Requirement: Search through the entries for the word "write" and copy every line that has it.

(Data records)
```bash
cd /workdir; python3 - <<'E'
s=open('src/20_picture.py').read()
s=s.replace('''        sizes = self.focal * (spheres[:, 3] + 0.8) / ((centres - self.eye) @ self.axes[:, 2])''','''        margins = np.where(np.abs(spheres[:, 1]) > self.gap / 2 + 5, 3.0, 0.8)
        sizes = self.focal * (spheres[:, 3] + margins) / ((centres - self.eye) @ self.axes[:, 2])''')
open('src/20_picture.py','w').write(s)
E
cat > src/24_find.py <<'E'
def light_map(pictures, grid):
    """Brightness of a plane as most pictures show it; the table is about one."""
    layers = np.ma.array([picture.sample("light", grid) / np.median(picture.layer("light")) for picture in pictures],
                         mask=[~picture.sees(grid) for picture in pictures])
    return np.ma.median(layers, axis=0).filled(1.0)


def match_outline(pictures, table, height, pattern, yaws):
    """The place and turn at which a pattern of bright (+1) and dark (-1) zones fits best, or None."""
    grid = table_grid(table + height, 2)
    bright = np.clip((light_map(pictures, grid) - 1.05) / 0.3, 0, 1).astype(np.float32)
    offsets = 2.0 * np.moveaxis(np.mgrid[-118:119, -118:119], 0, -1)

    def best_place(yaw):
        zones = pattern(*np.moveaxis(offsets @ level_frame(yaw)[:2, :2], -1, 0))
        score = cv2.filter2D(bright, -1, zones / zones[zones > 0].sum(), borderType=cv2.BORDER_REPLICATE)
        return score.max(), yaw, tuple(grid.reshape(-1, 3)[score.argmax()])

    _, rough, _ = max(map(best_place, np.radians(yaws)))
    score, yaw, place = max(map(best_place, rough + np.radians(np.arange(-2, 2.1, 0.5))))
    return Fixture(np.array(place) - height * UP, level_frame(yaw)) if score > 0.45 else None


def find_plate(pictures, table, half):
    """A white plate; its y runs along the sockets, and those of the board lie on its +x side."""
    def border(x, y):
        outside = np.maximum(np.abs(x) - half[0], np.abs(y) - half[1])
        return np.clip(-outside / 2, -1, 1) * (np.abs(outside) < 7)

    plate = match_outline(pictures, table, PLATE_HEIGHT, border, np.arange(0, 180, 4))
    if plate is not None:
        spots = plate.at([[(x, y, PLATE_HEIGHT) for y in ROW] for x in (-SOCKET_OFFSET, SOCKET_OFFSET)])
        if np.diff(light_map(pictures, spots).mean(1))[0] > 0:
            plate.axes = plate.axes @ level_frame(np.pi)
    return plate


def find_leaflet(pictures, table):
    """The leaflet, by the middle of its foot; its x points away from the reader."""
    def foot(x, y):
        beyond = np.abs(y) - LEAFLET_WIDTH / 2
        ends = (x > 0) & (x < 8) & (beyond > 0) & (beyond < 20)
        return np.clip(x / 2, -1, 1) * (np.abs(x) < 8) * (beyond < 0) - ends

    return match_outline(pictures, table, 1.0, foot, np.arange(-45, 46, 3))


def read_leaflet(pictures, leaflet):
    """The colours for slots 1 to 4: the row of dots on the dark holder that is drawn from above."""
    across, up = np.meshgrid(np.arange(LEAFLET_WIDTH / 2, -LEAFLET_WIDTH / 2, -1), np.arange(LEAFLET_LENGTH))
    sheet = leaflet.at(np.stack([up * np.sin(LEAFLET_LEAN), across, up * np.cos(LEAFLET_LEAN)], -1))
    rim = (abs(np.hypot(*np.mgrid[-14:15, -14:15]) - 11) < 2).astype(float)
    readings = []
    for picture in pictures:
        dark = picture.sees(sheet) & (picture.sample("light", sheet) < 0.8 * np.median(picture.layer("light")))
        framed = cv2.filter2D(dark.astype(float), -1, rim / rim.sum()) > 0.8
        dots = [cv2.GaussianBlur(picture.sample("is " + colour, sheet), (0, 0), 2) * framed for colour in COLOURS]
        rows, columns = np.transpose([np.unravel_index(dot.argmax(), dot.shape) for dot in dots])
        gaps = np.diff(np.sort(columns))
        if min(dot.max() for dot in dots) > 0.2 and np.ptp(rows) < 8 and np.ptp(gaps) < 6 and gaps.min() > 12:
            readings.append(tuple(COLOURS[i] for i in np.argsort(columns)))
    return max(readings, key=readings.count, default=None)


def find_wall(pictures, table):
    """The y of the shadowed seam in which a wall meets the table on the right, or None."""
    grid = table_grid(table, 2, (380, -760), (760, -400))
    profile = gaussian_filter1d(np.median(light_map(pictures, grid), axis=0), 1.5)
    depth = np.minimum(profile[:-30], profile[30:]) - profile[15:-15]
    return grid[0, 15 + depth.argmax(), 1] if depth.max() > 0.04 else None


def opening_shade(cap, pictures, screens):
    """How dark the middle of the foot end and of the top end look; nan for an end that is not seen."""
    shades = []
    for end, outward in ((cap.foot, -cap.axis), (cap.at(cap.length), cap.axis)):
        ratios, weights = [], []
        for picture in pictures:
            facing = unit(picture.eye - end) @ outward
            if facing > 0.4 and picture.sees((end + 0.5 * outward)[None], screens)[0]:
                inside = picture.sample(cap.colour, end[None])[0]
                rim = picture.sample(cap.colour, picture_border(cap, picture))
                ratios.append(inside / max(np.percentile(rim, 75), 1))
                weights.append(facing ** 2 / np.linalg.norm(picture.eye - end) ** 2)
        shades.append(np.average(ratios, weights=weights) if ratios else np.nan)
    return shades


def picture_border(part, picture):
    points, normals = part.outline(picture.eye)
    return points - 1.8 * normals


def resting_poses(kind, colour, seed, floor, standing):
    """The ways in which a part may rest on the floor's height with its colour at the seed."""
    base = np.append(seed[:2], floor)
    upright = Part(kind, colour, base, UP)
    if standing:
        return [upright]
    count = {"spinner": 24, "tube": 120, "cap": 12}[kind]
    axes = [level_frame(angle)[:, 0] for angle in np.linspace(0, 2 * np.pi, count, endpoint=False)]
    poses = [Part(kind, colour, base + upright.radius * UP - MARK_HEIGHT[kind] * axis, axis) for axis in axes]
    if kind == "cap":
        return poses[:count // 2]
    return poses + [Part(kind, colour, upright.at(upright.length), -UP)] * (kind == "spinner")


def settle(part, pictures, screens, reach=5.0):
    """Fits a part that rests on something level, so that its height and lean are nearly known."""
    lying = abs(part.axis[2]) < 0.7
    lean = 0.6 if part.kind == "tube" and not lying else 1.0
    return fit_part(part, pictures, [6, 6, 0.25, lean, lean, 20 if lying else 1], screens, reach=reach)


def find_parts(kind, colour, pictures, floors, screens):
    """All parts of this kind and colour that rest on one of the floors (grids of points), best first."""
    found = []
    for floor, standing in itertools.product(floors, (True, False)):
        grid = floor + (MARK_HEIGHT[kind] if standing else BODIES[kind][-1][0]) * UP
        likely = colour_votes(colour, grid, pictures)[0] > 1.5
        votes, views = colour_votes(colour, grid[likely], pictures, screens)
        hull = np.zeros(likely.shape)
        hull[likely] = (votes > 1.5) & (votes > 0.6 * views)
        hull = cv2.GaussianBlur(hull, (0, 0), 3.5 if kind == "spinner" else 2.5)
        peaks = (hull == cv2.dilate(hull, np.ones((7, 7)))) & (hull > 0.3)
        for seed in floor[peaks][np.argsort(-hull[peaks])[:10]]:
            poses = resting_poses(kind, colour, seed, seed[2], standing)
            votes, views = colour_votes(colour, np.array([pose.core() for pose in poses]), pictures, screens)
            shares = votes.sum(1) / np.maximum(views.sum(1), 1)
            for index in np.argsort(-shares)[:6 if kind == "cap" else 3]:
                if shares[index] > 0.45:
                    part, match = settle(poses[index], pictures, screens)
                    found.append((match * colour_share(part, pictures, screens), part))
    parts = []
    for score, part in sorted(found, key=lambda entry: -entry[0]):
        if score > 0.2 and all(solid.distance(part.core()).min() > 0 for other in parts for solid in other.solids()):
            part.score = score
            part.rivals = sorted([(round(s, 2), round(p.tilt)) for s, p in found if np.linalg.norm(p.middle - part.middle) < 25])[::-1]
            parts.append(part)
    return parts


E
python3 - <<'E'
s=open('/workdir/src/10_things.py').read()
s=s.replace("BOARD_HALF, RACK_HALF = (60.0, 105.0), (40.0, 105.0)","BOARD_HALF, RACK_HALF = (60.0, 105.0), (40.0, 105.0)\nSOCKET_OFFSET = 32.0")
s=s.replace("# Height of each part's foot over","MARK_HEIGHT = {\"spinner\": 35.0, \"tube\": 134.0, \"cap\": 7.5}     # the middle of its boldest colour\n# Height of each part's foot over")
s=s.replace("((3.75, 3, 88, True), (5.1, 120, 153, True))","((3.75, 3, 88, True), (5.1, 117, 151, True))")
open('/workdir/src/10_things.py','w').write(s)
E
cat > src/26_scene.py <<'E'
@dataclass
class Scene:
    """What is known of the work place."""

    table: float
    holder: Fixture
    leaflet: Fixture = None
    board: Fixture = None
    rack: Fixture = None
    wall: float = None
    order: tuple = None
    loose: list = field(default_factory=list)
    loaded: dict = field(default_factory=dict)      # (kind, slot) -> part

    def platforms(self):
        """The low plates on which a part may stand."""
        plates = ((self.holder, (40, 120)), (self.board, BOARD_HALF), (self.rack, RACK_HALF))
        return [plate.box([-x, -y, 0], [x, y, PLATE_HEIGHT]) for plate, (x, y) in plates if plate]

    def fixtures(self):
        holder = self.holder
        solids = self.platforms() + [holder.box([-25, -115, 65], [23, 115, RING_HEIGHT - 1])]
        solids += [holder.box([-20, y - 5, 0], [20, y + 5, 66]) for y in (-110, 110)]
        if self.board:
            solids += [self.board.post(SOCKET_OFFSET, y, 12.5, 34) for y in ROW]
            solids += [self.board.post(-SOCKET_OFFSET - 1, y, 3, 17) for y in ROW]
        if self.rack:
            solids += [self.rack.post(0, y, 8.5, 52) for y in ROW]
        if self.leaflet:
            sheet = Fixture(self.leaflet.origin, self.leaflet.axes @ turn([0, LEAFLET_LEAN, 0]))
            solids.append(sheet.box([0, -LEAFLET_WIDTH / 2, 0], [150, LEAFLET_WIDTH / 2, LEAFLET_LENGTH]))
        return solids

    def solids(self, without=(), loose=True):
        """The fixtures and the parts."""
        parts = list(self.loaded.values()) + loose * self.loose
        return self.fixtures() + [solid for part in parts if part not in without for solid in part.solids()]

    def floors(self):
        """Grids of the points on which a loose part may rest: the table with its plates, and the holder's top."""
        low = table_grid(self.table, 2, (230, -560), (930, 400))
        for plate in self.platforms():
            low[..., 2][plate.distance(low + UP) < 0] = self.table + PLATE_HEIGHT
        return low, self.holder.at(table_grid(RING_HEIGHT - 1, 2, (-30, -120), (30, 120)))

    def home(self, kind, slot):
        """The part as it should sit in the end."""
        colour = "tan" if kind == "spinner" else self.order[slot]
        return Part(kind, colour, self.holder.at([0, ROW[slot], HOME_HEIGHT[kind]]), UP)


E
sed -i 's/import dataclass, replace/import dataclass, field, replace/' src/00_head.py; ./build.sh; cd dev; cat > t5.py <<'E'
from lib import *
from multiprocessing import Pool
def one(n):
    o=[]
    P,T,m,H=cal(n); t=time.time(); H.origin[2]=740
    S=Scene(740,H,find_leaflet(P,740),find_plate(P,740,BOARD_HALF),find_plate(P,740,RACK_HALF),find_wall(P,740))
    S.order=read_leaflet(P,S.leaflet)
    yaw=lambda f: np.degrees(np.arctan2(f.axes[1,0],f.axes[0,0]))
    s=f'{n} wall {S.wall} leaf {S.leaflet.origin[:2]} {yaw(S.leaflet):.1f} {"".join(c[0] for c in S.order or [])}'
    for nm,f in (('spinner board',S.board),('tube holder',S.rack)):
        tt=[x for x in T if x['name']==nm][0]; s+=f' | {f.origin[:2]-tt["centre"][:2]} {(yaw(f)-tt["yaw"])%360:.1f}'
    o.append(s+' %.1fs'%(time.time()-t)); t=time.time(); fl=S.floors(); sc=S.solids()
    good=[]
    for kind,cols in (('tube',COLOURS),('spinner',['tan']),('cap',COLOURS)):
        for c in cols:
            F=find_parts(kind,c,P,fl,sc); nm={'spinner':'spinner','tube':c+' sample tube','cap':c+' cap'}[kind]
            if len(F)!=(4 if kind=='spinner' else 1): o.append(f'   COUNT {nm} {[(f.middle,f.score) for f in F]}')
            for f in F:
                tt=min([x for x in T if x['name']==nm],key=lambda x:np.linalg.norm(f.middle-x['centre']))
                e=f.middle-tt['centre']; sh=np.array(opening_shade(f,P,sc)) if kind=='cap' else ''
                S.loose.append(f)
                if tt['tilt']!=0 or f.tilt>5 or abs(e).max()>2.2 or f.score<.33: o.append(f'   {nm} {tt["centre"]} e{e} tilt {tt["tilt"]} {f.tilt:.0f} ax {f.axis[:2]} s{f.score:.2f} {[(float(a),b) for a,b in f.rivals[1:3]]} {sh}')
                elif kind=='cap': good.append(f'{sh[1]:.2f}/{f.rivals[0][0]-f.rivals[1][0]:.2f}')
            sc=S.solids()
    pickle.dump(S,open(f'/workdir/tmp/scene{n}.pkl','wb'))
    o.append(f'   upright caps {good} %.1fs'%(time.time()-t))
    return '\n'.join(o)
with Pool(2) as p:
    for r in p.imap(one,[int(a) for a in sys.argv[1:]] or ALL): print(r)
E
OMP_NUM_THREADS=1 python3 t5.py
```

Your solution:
open('src/20_picture.py','w').write(s)
open('/workdir/src/10_things.py','w').write(s)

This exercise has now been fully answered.